By Marcia Hunt
The cover of ‘These’ll Be Finished Someday’. Photo courtesy of Soundcloud.
Calder Mansfield, a Purchase-based singer/songwriter and bassist of the alternative band Dumpster, released her new EP on Feb. 6.
These’ll Be Finished Someday is a collection of lightly- scored demos primarily written last summer, and recorded quarantine-style in her bedroom.
“I had these songs stored up and I talked to my mom about it and I was like ‘I can never record songs blah blah blah,’” Mansfield, a screenwriting and history major, said. “She was like ‘alright well, let’s invest in a Focusrite [an audio recording computer interface]’. So, I got an interface for my computer and pretty much taught myself how to use it.”
The resulting EP is an exploration of her emotions as they resurfaced throughout the course of the pandemic.

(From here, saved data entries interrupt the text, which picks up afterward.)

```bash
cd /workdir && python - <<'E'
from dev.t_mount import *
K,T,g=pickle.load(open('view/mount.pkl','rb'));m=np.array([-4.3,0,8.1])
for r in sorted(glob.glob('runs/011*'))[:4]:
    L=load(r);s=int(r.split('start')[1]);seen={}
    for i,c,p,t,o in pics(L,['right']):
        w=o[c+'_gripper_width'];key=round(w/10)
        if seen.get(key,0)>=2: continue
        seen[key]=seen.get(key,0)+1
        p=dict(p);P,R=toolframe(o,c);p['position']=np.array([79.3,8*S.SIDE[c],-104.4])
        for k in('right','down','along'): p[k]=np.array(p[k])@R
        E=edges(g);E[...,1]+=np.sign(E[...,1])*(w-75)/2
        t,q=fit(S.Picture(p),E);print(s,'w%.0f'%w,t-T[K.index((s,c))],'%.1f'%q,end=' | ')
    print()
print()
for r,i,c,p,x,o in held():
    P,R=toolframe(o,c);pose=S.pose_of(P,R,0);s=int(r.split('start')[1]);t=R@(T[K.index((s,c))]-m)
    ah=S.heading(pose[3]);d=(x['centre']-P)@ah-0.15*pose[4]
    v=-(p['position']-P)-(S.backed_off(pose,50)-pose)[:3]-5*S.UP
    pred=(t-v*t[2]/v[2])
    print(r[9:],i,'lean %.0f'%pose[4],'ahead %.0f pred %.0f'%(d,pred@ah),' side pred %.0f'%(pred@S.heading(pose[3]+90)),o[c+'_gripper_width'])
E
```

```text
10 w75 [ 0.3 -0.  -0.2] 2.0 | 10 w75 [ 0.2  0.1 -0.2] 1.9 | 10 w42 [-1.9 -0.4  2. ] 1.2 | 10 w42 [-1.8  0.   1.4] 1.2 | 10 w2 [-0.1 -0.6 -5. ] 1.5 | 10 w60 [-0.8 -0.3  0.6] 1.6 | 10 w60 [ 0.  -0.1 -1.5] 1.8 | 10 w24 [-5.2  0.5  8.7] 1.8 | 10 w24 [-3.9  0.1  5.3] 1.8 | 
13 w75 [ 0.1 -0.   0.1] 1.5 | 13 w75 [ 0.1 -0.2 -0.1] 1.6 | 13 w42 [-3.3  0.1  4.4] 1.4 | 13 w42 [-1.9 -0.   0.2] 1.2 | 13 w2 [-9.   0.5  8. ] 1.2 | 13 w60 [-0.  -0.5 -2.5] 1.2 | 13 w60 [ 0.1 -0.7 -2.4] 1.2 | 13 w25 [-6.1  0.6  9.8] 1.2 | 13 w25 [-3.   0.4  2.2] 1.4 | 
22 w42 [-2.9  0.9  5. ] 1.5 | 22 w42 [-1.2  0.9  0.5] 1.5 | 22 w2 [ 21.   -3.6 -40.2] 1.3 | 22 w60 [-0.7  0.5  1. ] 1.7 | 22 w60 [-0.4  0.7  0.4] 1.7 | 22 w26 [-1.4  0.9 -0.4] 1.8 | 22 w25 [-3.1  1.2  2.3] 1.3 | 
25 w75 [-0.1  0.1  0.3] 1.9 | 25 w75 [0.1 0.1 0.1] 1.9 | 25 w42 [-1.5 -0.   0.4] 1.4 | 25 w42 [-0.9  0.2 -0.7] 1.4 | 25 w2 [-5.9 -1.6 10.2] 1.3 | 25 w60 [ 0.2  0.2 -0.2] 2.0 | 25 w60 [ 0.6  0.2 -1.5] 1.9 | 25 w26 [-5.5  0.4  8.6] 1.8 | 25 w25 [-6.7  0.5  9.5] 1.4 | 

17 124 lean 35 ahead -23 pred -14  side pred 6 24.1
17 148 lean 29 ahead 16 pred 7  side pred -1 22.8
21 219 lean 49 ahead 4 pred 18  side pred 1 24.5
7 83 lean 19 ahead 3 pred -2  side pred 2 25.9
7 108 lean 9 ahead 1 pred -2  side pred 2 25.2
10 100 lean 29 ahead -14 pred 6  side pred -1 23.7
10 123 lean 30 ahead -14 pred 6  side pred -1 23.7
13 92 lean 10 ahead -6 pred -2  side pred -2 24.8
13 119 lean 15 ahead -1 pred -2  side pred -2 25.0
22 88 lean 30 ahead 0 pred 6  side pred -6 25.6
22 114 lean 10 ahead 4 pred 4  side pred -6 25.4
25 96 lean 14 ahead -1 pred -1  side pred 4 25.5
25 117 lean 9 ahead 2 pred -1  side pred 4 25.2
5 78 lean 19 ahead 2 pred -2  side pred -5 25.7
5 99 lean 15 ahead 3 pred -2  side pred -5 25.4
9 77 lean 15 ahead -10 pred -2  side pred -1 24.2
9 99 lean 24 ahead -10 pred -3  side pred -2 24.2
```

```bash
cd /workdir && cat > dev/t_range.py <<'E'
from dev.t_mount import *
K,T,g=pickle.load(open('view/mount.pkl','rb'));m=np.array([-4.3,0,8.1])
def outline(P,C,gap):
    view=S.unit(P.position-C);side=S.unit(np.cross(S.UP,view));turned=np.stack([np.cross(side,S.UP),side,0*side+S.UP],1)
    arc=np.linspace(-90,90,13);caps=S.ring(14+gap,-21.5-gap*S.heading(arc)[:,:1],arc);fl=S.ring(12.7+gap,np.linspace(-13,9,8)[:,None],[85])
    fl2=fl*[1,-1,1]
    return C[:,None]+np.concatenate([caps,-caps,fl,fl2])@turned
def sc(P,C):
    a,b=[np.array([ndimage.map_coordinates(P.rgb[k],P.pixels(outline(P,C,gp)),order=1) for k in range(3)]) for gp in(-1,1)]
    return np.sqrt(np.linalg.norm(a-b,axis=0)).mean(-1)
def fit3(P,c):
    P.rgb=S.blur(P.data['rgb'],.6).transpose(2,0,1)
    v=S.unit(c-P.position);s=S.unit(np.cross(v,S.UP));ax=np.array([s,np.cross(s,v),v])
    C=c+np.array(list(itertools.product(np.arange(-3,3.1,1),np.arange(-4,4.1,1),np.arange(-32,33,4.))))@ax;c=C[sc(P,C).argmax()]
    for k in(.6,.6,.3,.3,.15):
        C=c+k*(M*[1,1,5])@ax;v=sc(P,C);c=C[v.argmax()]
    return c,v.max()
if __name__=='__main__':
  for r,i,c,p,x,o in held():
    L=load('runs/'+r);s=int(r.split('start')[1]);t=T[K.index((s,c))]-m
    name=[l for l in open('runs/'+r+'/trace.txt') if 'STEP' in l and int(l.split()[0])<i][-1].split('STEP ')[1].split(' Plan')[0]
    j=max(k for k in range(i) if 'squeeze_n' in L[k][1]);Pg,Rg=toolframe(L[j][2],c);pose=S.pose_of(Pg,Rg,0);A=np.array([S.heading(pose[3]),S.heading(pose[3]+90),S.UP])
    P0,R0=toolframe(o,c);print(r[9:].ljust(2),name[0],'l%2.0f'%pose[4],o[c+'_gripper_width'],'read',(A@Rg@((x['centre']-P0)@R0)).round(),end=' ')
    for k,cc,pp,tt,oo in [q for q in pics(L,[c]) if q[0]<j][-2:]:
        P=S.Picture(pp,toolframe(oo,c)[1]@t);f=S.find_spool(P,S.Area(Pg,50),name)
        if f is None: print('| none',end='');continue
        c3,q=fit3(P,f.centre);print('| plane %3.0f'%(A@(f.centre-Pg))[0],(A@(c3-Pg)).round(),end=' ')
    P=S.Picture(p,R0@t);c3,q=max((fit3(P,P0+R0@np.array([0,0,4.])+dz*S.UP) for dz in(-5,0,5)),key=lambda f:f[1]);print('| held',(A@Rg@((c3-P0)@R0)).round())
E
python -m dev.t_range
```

“I think all of my songs are darkly funny, but definitely pretty sad,” she said. "That’s affected by the pandemic. I’m a big believer in what comes out of you comes out of you; I don't write stuff just because I think I need to fill a space. I think [writing these songs] was a point of catharsis for me. I probably would’ve come to terms with these feelings much later if I hadn’t been in solitude for so long.”
“Euthanize Me”, the fourth track, is an intimate account of an isolating school dance experience.
“I wanted to capture a specific time in my life which was this middle school dance,” she explained. “It was one of those times where you start to feel just true, straight-up loneliness in a room full of people, and also like you’re the only one who feels that way.”
Mansfield, like many other musicians unable to perform because of COVID restrictions on the music industry, knows loneliness all too well.
“I think that’s definitely how I feel now,” she said. “I’m alone all the time and part of what’s comforting is feeling like you’re the only one who feels that way. But the reality is we’re all alone six feet apart from each other.”
“A Boxer’s Song”, the second track, is Mansfield’s favorite. Originally, it was intended to be a witty homage to Mark Wahlberg’s depiction of Mikey Ward in the 2010 movie The Fighter. Mansfield wrote the song as part of a free-write assignment for Songwriting I last year.
“I was picturing like a boxer who’s just so bad at boxing, but he’s getting interviewed and he’s just so hyped about the interview," she chuckled. “I genuinely can’t figure out how it relates back to me, but I picture Mark Wahlberg when I sing it!”
A testament to Mansfield’s own willpower, the track features guitar techniques that she found difficult to perfect.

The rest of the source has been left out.